Week6

My focus became too narrow on one aspect of my project… I lost track of exploring  the paths that led to and lead from my main keyword ‘adjustment disorder’. I dove into secondary research, but I was too narrow in my scope. My keywords searches were too focused on the etiology of adjustment disorder that I lost sight of my actual purpose for this project. The reason I want to research this is to elevate an individual’s mood from negative to the positive. My goal is to create something that could help a person see their world in a new light so they can feel better and make better choices. What my research revealed to me these past two weeks are trifold. It was absolutely necessary in my journey to understand the clinical studies to date that have been published regarding the diagnosis of adjustment disorder and the reasons behind the weaknesses in these studies and why AD may at times have been misdiagnosed.
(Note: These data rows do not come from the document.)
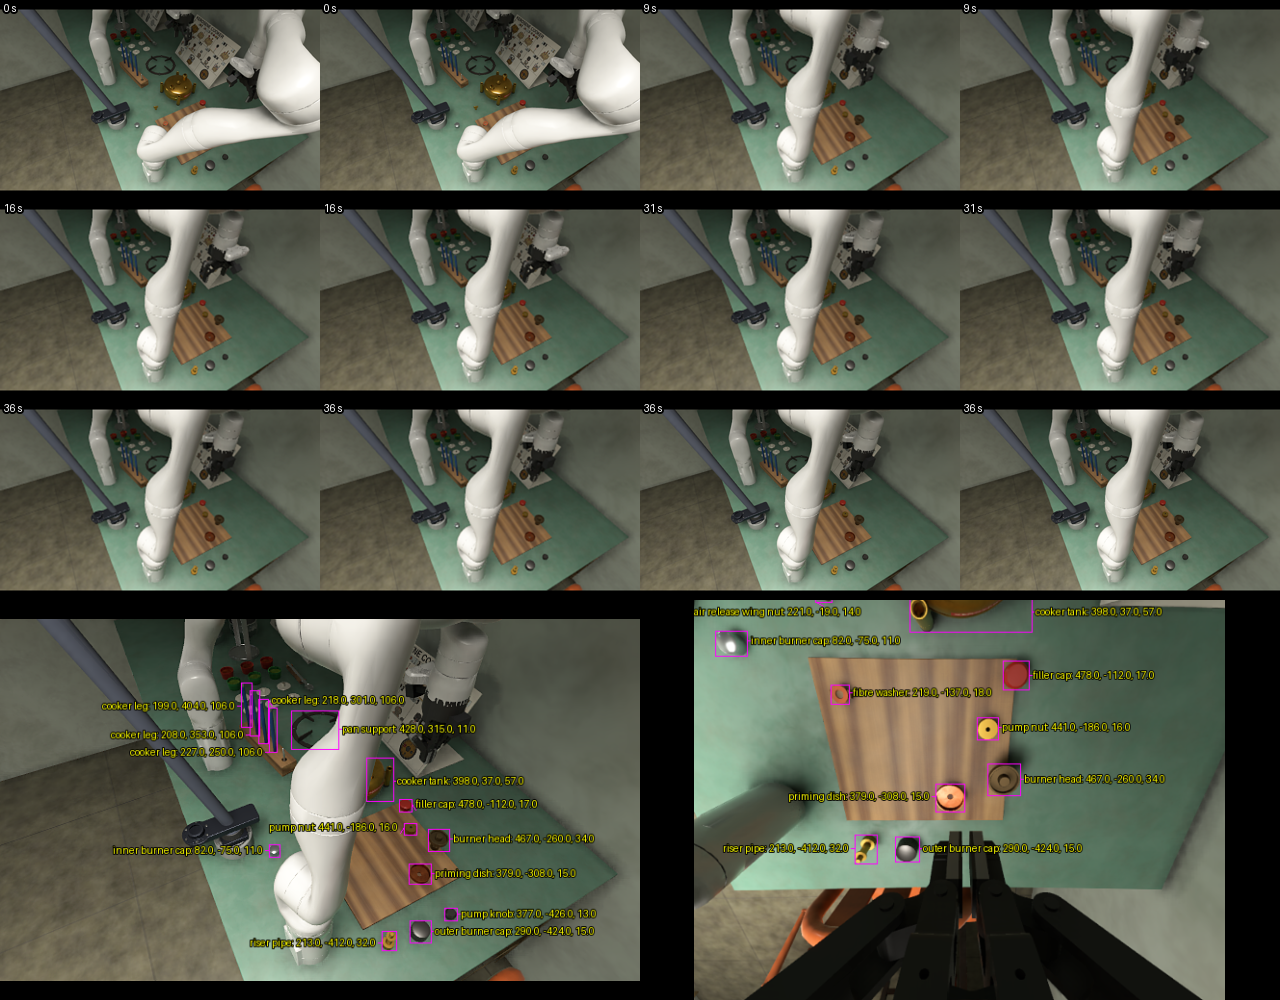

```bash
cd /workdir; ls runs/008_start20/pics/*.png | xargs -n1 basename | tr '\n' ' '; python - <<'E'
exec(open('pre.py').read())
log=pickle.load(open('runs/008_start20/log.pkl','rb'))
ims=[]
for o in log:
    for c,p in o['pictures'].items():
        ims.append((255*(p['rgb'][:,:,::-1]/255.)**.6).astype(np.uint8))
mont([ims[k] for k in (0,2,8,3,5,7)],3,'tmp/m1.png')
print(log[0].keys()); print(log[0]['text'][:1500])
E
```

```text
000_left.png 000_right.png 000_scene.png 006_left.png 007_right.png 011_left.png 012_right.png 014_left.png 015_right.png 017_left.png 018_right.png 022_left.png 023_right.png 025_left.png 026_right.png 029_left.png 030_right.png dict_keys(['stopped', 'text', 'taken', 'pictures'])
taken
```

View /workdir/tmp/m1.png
Only until recently did the International Classification of Diseases (ICD – initiated in Paris 1900) and the Diagnostic and Statistical Manual of Mental Disorders (DSM – published in USA in 1952), used to classify mental disorders[1], revise their classifications to get closer to symptom assessment of  Adjustment Disorder: DSM-5 (2013) and ICD-11 (2018) though to date still inadequate. 

[1]. Tyrer, Peter. “A Comparison of DSM and ICD Classifications of Mental Disorder.” Advances in Psychiatric Treatment, vol. 20, no. 4, 2014, pp. 280–285., doi:10.1192/apt.bp.113.011296.

Baumeister H, Maercker A, Casey P: Adjustment Disorder with Depressed Mood. Psychopathology 2009;42:139-147. doi: 10.1159/000207455

Baumeister H, Maercker A, Casey P: Adjustment Disorder with Depressed Mood. Psychopathology 2009;42:139-147. doi: 10.1159/000207455
Lnyess, jeffrey M. “Unipolar Depression in Adults: Assessment and Diagnosis.” UpToDate, Wolterskluwer.com, 4 Oct. 2021, https://www.uptodate.com/contents/unipolar-depression-in-adults-assessment-and-diagnosis/print#!    ——————–>>>>>

In addition to researching clinical studies, self-reporting questionnaires, former and current clinical diagnostic tools, I looked into a review and a study that concluded 11 research gaps in the study of adjustment disorder. The review “Systematic review and meta-analysis of predictors of adjustment disorders in adults”, and the study “Adjustment Disorders: A Research Gaps Analysis”,  7 of the 11 authors overlapped (Maria A. Morgan , Marija Spanovic Kelber, Erin H. Beech, Abigail L. Garvey Wilson,  Bradley E. Belsher, Jean Otto,  Nigel E. Bush) working for Psychological Health Center of Excellence, Defense Health Agency, and to my assessment also in case studies they analyzed. The review examined over 70 studies with a total of 3,449,374 participants, while the study identified 254 research need statements using Military Health System (MHS) records, the National Research Action Plan (NRAP) research continuum framework, and stakeholders within Department of Defense.  The limitations of the study can be seen in the possible biases related to the authors, stakeholders and source data, but the gaps they found were resounded by other studies I reviewed.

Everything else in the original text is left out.